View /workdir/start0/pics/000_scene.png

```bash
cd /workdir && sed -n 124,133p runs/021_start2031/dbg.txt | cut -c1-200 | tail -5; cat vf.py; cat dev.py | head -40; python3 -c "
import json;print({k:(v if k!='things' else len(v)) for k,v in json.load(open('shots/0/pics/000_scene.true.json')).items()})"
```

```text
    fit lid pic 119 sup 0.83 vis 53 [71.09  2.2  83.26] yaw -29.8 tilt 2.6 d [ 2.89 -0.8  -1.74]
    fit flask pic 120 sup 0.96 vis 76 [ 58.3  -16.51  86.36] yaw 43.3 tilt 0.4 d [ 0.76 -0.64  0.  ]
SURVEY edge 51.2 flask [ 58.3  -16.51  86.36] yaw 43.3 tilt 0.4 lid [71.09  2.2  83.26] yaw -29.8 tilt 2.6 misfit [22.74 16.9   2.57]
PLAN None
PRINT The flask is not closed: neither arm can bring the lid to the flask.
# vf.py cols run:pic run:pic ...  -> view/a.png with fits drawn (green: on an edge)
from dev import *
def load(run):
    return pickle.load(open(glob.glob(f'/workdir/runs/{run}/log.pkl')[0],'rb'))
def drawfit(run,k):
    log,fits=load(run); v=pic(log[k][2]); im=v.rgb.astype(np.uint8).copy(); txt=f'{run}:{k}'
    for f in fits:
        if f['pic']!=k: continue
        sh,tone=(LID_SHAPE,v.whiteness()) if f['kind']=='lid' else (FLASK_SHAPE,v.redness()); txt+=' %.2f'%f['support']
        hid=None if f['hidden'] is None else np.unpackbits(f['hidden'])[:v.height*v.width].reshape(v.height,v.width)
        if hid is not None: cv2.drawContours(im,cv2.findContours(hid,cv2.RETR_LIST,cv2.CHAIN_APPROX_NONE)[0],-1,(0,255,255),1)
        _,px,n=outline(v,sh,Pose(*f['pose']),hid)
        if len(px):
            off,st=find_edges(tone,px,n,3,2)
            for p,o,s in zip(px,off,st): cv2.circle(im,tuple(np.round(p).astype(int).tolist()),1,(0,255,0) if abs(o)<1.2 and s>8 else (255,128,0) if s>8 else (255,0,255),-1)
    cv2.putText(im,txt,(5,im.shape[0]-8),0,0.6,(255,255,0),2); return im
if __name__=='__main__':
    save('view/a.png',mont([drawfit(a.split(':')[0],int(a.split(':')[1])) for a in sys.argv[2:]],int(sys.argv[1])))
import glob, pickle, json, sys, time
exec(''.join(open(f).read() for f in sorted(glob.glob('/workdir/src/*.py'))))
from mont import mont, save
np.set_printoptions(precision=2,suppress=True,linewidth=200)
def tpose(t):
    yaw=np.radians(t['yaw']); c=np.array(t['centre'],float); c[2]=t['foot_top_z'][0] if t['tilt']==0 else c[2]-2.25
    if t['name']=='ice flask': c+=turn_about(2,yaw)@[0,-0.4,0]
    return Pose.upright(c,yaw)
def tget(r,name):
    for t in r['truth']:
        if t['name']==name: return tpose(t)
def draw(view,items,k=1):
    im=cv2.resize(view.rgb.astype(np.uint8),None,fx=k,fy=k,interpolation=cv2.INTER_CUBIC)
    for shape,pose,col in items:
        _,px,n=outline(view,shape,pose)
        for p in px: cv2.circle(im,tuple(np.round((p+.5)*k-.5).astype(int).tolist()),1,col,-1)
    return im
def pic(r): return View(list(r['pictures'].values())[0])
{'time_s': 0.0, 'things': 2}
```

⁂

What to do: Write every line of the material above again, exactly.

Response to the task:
View /workdir/start0/pics/000_scene.png

```bash
cd /workdir && sed -n 124,133p runs/021_start2031/dbg.txt | cut -c1-200 | tail -5; cat vf.py; cat dev.py | head -40; python3 -c "
import json;print({k:(v if k!='things' else len(v)) for k,v in json.load(open('shots/0/pics/000_scene.true.json')).items()})"
```

```text
    fit lid pic 119 sup 0.83 vis 53 [71.09  2.2  83.26] yaw -29.8 tilt 2.6 d [ 2.89 -0.8  -1.74]
    fit flask pic 120 sup 0.96 vis 76 [ 58.3  -16.51  86.36] yaw 43.3 tilt 0.4 d [ 0.76 -0.64  0.  ]
SURVEY edge 51.2 flask [ 58.3  -16.51  86.36] yaw 43.3 tilt 0.4 lid [71.09  2.2  83.26] yaw -29.8 tilt 2.6 misfit [22.74 16.9   2.57]
PLAN None
PRINT The flask is not closed: neither arm can bring the lid to the flask.
# vf.py cols run:pic run:pic ...  -> view/a.png with fits drawn (green: on an edge)
from dev import *
def load(run):
    return pickle.load(open(glob.glob(f'/workdir/runs/{run}/log.pkl')[0],'rb'))
def drawfit(run,k):
    log,fits=load(run); v=pic(log[k][2]); im=v.rgb.astype(np.uint8).copy(); txt=f'{run}:{k}'
    for f in fits:
        if f['pic']!=k: continue
        sh,tone=(LID_SHAPE,v.whiteness()) if f['kind']=='lid' else (FLASK_SHAPE,v.redness()); txt+=' %.2f'%f['support']
        hid=None if f['hidden'] is None else np.unpackbits(f['hidden'])[:v.height*v.width].reshape(v.height,v.width)
        if hid is not None: cv2.drawContours(im,cv2.findContours(hid,cv2.RETR_LIST,cv2.CHAIN_APPROX_NONE)[0],-1,(0,255,255),1)
        _,px,n=outline(v,sh,Pose(*f['pose']),hid)
        if len(px):
            off,st=find_edges(tone,px,n,3,2)
            for p,o,s in zip(px,off,st): cv2.circle(im,tuple(np.round(p).astype(int).tolist()),1,(0,255,0) if abs(o)<1.2 and s>8 else (255,128,0) if s>8 else (255,0,255),-1)
    cv2.putText(im,txt,(5,im.shape[0]-8),0,0.6,(255,255,0),2); return im
if __name__=='__main__':
    save('view/a.png',mont([drawfit(a.split(':')[0],int(a.split(':')[1])) for a in sys.argv[2:]],int(sys.argv[1])))
import glob, pickle, json, sys, time
exec(''.join(open(f).read() for f in sorted(glob.glob('/workdir/src/*.py'))))
from mont import mont, save
np.set_printoptions(precision=2,suppress=True,linewidth=200)
def tpose(t):
    yaw=np.radians(t['yaw']); c=np.array(t['centre'],float); c[2]=t['foot_top_z'][0] if t['tilt']==0 else c[2]-2.25
    if t['name']=='ice flask': c+=turn_about(2,yaw)@[0,-0.4,0]
    return Pose.upright(c,yaw)
def tget(r,name):
    for t in r['truth']:
        if t['name']==name: return tpose(t)
def draw(view,items,k=1):
    im=cv2.resize(view.rgb.astype(np.uint8),None,fx=k,fy=k,interpolation=cv2.INTER_CUBIC)
    for shape,pose,col in items:
        _,px,n=outline(view,shape,pose)
        for p in px: cv2.circle(im,tuple(np.round((p+.5)*k-.5).astype(int).tolist()),1,col,-1)
    return im
def pic(r): return View(list(r['pictures'].values())[0])
{'time_s': 0.0, 'things': 2}
```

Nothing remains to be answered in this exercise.